Este agente enteropatogênico conhecido sob a designação abreviada de EPEC era
um dos mais importantes agentes causadores de diarreia aguda em lactentes
provenientes de famílias de baixa renda, especialmente dentro do primeiro ano
de vida, e também em unidades neonatais devido ao alto grau de contaminação
cruzada transmitida pelas mãos dos profissionais de saúde, ao manusearem os
recém-nascidos, decorrente da higienização inadequada. As cepas de EPEC eram
altamente virulentas, causavam persistência da diarreia associada a
intolerâncias alimentares e altas taxas de mortalidade. Este era o panorama
mais frequentemente vivenciado em nossas enfermarias de Pediatria naqueles anos
e representavam um enorme desafio a ser enfrentado para o manejo exitoso desses
casos. Em virtude dos interesses comuns que ambas as áreas do conhecimento
encerravam, da minha parte a atuação como clínico e a do Prof. Trabulsi, a
Microbiologia, nos levaram à produção de um ciclo virtuoso. De fato, esta
associação foi se tornando cada vez mais intensa e resultou na criação do
“Clube da Flora”, em fevereiro de 1975. A finalidade primordial deste relacionamento
foi a de estabelecer uma colaboração recíproca entre os docentes de ambas as
Disciplinas, com o objetivo precípuo de discutir e aprofundar os conhecimentos
sobre os agentes enteropatogênicos e suas repercussões fisiopatológicas sobre o
hospedeiro. No período compreendido entre 1977 e 1994 foram publicados 17
trabalhos em revistas indexadas, fruto desta profícua associação. A
materialização desta comunhão de esforços está definitivamente selada nos
inúmeros trabalhos de investigação, publicados nos mais importantes periódicos
de pesquisa nacionais e internacionais, tais como: Jornal de Pediatria, Revista
Paulista de Pediatria, Revista Paulista de Medicina, Arquivos de
Gastroenterologia, Brazilian Journal of Medicine and Biology Research, Revista
do Instituo de Medicina Tropical de São Paulo, entre as nacionais; Malnutrition
in Chronic Infantile Diarrhea, Bacterial Diarrheal Diseases, Revista Médica do
Chile e Infection and Immunity, entre as internacionais. Além disso, há também
que se considerar as várias teses de Mestrado e Doutorado resultantes este
trabalho associativo, a saber: Tânia Viaro, Lenora Gandolfi Schimitz, Marly de
Almeida Pedra, Aristides Schier Cruz, Arelis Lleras e Eriberto Fernandez
Jaramillo, teses de Mestrado; Fernando
Fernandes, Maria Ceci do Vale Martins e Lenora Gandolfi Schimitz, teses de
Doutorado. Concomitantemente aos ganhos científicos oriundos destes novos
conhecimentos adquiridos, pudemos acima de tudo, pois era essa a meta
primordial, oferecer os melhores cuidados assistenciais aos nossos pacientes,
que ficaram comprovados pela drástica diminuição das taxas de mortalidade e
também pelo menor tempo de duração da enfermidade (Figura 1).

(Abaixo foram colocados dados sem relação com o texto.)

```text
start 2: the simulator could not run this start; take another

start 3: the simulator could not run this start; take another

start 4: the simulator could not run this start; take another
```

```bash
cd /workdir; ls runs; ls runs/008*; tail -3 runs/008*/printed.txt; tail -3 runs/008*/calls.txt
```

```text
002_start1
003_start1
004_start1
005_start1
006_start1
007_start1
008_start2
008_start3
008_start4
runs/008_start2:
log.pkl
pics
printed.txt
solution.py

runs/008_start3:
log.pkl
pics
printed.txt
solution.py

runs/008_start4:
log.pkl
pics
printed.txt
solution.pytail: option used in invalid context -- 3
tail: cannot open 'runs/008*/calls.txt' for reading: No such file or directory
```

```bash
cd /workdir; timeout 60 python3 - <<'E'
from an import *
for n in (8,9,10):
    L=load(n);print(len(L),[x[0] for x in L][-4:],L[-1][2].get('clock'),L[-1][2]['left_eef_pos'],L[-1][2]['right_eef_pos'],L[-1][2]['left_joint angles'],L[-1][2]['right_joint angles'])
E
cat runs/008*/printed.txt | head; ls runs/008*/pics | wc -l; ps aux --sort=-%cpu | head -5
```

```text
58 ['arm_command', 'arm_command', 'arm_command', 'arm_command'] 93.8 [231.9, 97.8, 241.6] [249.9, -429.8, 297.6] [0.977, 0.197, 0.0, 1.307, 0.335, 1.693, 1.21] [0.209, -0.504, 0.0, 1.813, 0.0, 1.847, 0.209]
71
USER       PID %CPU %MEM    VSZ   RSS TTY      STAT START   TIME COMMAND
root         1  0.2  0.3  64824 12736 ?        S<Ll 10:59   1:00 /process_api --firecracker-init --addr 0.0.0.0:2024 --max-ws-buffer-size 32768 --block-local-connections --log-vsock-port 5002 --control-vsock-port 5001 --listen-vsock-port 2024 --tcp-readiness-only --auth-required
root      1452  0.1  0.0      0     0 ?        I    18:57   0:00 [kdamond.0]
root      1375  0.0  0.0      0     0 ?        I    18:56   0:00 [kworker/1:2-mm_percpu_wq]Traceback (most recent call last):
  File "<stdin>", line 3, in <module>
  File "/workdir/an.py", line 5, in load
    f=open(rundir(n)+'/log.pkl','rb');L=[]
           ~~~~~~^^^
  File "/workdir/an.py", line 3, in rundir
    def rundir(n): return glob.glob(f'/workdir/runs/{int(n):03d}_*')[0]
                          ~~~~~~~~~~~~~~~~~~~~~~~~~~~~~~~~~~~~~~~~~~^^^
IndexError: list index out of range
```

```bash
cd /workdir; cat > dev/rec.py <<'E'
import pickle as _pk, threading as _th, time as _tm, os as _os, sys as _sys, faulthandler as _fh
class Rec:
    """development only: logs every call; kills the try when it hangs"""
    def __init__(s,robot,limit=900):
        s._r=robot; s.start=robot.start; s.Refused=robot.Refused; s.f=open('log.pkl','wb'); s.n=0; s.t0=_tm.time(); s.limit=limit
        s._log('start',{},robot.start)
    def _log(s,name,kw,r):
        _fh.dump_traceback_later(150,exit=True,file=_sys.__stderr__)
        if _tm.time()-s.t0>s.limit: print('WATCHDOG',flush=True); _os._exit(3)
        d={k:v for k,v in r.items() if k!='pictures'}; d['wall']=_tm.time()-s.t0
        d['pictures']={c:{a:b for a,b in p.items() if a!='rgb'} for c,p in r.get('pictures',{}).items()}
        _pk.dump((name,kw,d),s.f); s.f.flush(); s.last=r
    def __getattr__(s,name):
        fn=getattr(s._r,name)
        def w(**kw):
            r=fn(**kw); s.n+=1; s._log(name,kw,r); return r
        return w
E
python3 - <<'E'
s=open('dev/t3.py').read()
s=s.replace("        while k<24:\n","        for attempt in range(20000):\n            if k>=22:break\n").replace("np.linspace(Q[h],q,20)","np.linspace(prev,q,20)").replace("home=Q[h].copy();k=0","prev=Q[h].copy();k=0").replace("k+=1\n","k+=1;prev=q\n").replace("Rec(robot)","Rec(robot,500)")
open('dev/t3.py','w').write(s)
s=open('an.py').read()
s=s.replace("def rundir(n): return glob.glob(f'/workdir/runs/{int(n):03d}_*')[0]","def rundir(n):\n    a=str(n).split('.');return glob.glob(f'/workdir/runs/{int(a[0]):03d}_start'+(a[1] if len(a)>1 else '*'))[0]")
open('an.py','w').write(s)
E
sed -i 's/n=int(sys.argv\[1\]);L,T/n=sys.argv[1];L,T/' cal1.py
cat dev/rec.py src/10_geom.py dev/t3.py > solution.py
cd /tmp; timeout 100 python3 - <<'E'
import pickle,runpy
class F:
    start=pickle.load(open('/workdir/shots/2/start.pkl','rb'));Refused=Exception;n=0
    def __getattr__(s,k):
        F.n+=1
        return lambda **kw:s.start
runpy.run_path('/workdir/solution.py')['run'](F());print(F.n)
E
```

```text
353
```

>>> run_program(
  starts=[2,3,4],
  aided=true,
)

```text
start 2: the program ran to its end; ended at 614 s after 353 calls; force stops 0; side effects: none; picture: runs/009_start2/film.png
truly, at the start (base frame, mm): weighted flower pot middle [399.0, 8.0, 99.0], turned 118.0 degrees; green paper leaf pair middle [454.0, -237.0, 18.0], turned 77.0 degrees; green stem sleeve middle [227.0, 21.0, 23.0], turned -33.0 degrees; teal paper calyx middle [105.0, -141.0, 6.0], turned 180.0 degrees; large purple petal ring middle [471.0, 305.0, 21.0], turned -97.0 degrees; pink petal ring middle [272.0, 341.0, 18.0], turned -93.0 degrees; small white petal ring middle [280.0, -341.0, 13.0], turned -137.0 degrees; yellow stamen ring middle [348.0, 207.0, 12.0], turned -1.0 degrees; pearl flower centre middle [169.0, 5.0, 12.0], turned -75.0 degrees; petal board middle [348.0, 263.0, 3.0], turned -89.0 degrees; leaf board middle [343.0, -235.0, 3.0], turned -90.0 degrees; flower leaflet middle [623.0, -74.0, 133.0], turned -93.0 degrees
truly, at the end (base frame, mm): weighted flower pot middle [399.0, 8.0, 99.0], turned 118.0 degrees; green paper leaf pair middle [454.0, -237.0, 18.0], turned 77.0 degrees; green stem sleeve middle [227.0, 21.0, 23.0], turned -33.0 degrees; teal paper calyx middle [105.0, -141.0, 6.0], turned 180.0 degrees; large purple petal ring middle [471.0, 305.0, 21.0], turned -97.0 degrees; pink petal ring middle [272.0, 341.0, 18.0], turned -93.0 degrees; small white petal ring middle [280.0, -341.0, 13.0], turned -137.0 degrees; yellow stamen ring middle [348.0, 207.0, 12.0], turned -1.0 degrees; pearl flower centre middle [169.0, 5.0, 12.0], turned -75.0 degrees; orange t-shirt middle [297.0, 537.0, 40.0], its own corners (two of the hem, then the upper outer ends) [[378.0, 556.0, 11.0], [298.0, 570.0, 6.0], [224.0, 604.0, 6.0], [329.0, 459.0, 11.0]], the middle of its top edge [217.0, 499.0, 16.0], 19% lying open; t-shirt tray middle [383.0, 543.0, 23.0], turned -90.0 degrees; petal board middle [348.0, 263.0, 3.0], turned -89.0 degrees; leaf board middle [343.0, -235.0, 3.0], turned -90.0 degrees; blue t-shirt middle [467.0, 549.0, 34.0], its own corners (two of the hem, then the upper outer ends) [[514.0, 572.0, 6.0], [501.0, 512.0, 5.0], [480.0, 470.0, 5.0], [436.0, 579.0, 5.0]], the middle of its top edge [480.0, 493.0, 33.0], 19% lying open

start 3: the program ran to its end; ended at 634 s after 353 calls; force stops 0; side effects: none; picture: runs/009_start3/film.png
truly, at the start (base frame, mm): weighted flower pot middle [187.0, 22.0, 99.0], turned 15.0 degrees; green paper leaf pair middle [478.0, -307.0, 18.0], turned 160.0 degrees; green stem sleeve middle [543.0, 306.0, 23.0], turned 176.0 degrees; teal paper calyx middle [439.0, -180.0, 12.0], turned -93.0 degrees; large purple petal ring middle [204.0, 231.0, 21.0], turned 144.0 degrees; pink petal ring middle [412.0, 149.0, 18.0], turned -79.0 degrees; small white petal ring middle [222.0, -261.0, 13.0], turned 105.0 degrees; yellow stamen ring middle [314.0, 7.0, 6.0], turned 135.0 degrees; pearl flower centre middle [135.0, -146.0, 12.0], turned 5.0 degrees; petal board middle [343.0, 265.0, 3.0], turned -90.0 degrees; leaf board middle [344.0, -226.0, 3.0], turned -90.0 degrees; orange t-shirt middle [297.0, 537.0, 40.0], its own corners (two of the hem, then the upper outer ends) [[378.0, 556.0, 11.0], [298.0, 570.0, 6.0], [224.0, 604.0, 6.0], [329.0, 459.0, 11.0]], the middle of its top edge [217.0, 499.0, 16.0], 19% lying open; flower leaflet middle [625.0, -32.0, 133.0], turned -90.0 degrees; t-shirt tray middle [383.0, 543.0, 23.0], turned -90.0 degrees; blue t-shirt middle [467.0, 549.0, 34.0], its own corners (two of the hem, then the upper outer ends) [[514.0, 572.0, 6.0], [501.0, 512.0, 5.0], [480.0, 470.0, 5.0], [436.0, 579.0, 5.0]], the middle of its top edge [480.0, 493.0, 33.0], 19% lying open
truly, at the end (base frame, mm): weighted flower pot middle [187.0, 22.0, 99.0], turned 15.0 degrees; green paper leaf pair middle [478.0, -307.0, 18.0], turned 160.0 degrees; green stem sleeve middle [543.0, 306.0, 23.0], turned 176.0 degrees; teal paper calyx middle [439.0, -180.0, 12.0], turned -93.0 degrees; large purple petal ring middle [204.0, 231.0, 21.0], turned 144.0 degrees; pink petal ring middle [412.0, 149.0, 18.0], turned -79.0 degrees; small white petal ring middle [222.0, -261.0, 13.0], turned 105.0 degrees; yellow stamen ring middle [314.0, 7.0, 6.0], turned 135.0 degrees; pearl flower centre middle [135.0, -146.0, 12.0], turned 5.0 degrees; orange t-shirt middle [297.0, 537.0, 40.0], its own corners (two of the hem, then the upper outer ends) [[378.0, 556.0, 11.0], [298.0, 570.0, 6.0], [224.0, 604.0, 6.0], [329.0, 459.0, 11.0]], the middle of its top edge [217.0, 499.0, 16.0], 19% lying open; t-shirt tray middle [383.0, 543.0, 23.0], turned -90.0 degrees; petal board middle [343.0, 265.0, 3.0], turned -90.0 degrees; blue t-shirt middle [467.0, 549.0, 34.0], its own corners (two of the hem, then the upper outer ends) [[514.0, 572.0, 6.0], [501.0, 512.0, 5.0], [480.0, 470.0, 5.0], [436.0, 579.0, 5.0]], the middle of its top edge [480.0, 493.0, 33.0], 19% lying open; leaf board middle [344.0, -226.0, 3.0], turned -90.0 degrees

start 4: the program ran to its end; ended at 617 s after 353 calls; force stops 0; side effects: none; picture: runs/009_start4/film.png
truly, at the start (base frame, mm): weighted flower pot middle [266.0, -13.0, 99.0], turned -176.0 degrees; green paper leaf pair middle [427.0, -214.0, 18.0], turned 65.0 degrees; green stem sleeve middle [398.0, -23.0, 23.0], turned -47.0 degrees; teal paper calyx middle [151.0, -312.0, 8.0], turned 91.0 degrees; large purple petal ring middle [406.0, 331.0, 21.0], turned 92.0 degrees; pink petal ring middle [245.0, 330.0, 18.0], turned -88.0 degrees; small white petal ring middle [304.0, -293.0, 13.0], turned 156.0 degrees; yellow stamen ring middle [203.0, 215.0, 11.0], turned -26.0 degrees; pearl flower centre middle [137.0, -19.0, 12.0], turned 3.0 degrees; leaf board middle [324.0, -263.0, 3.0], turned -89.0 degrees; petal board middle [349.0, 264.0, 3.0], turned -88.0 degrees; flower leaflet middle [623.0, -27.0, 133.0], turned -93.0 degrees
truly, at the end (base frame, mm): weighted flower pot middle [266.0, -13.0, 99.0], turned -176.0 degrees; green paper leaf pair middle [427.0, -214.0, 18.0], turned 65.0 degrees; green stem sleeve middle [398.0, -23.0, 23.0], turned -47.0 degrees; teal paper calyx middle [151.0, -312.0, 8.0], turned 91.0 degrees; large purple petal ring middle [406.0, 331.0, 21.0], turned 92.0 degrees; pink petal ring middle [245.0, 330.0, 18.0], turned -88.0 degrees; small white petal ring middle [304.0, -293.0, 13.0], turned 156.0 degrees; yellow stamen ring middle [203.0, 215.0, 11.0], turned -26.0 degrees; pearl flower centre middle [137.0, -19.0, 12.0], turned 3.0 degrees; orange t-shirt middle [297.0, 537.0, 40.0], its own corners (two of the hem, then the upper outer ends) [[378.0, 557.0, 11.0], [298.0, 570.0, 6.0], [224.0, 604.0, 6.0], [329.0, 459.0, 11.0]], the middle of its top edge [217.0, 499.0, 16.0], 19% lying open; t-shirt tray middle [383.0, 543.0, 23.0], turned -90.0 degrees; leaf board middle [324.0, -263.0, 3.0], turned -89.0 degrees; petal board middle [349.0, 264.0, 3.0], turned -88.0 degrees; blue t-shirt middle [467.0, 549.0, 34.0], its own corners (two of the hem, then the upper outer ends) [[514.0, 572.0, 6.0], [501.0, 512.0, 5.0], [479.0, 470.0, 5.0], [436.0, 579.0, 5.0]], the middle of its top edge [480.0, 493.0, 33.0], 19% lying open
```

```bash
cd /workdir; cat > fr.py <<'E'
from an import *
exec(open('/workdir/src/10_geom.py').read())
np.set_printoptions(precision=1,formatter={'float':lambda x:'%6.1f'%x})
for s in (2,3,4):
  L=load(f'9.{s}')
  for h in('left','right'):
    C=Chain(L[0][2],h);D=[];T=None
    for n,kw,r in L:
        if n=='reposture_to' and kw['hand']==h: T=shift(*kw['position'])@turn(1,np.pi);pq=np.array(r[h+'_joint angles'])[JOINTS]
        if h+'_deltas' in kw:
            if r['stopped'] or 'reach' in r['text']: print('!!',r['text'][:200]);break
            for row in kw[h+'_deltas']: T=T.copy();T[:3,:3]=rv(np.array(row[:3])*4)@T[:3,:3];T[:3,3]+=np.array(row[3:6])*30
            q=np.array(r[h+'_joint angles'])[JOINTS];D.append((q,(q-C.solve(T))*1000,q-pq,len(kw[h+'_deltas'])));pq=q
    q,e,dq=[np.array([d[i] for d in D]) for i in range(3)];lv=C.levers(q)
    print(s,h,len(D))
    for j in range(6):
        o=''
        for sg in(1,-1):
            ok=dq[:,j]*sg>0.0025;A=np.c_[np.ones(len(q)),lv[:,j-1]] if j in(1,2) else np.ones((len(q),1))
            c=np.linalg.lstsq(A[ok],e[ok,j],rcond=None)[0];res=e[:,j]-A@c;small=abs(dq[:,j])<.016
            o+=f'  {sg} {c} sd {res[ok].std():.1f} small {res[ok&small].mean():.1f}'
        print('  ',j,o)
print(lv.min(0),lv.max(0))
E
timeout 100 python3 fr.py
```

Figura 1- Da esquerda para a direita
Eriberto Fernandez, Prof. Trabulsi e eu em Valdivia, Chile, em 1992, durante um
Simpósio sobre Agentes Enteropatogênicos.
Infelizmente, em um dado momento ocorreu a
aposentadoria do Prof. Trabulsi, e aí pareceria que a colaboração com a
Disciplina de Microbiologia estaria sob o risco de findar. Entretanto, para
minha alegria, não foi o que ocorreu, aliás, não somente não findou como
inclusive se aprofundou, e, além disso, agregou-se mais uma colaboração de
inestimável valor, pois envolveu também o setor da Microscopia Eletrônica. Foi
a partir de 1994 que entraram nesta estória duas profissionais extremamente
competentes e profundamente comprometidas com a produção do conhecimento.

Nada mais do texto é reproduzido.